SLAPS: Self-Supervision Improves Structure Learning for Graph Neural Networks

Authors: Bahare Fatemi, Layla El Asri, Seyed Mehran Kazemi

NeurIPS 2021 | Conference PDF | Archive PDF | Plain Text | LLM Run Details

Reproducibility Variable Result LLM Response
Research Type Experimental A comprehensive experimental study demonstrates that SLAPS scales to large graphs with hundreds of thousands of nodes and outperforms several models that have been proposed to learn a task-specific graph structure on established benchmarks.
Researcher Affiliation Collaboration Bahare Fatemi University of British Columbia bfatemi@cs.ubc.ca Layla El Asri Borealis AI layla.elasri@borealisai.com Seyed Mehran Kazemi Google Research mehrankazemi@google.com
Pseudocode No The paper describes its methods in prose and with a diagram, but it does not include any structured pseudocode or algorithm blocks.
Open Source Code No Due to copyright issues, we are not able to share an anonymous version of our code. However, the code will be publicly released upon the acceptance of the paper.
Open Datasets Yes We use three established benchmarks in the GNN literature namely Cora, Citeseer, and Pubmed [41] as well as the ogbn-arxiv dataset [16]... Following [12, 6], we also experiment with several classification (non-graph) datasets available in scikit-learn [36] including Wine, Cancer, Digits, and 20News.
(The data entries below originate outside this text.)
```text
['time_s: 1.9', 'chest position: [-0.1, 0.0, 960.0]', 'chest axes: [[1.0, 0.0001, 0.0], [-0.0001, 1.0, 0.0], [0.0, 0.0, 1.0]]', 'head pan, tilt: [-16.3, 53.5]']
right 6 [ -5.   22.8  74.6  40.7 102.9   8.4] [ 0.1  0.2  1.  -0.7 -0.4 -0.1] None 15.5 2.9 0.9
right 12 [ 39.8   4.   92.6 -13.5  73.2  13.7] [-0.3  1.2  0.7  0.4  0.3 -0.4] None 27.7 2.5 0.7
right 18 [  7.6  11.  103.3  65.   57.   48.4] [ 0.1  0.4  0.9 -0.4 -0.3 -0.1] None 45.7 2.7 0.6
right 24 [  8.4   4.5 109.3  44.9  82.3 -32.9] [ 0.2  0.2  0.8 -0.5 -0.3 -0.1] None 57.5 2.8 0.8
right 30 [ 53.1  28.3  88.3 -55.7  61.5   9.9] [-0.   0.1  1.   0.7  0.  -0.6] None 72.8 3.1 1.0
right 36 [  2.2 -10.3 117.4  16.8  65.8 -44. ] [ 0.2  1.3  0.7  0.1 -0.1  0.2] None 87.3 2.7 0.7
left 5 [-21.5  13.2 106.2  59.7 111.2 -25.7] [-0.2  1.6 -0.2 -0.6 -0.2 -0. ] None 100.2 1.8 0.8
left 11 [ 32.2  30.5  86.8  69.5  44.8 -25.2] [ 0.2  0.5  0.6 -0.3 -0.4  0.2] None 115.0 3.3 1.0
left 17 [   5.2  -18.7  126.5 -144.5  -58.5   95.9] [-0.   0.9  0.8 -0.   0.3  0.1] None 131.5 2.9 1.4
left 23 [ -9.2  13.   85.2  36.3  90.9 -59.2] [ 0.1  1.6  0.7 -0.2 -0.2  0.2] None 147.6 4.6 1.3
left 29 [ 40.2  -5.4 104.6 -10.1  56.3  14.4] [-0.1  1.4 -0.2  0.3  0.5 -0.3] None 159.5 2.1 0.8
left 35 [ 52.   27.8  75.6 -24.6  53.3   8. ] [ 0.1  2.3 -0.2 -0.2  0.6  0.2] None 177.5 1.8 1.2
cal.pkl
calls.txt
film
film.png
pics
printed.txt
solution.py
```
Furthermore, following [20], we also provide results on MNIST [28].
Dataset Splits Yes For Cora and Citeseer, the LDS model uses the train data for learning the parameters of the classification GCN, half of the validation for learning the parameters of the adjacency matrix... and the other half of the validation set for early stopping and tuning the other hyperparameters. Besides experimenting with the original setups of these two datasets, we also consider a setup that is closer to that of LDS: we use the train set and half of the validation set for training and the other half of validation for early stopping and hyperparameter tuning.
Hardware Specification No The paper states 'See Implementation Details in the supplementary material' for compute resources and hardware specifications, but these details are not present in the main body of the paper.
Software Dependencies No The paper does not provide specific software dependencies with version numbers in the main text. It defers some implementation details to the supplementary material.
Experiment Setup No The paper states 'We defer the implementation details and the best hyperparameter settings for our model on all the datasets to the supplementary material.', indicating that these specific experimental setup details are not present in the main text.